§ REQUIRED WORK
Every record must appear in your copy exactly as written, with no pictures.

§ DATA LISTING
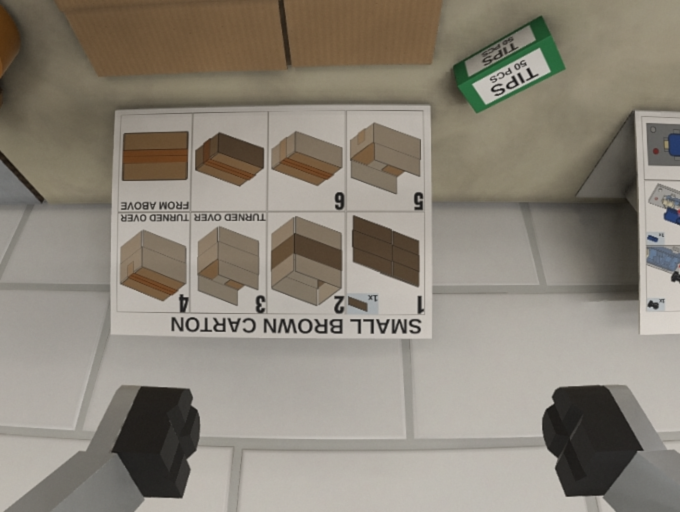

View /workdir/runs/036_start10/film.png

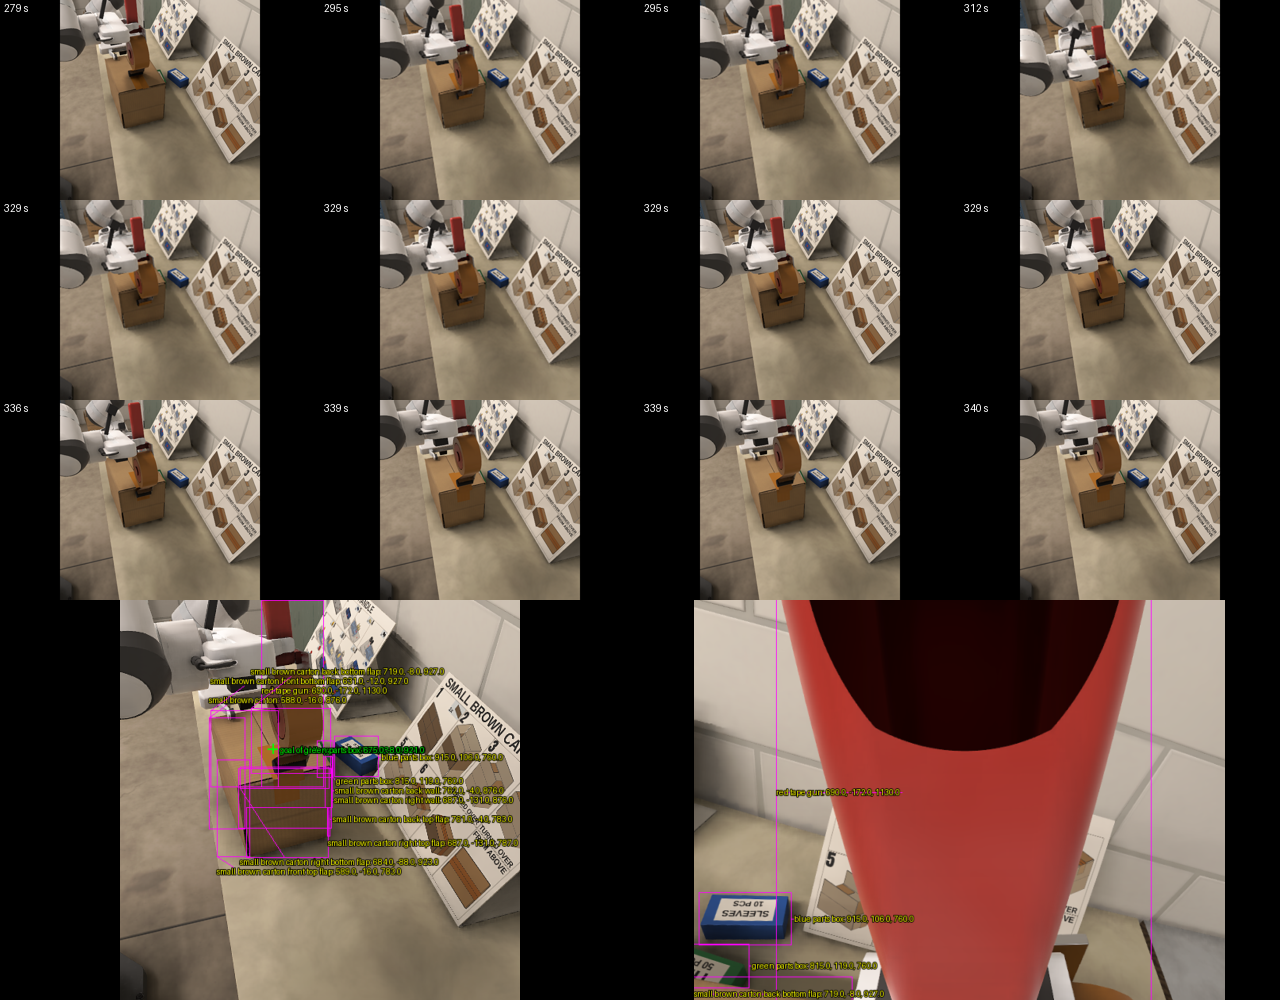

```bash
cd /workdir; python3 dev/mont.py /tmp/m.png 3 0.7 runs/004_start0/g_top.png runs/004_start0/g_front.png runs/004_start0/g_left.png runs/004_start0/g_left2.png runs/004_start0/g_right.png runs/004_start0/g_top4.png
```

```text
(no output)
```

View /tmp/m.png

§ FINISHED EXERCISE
View /workdir/runs/036_start10/film.png


```bash
cd /workdir; python3 dev/mont.py /tmp/m.png 3 0.7 runs/004_start0/g_top.png runs/004_start0/g_front.png runs/004_start0/g_left.png runs/004_start0/g_left2.png runs/004_start0/g_right.png runs/004_start0/g_top4.png
```

```text
(no output)
```

View /tmp/m.png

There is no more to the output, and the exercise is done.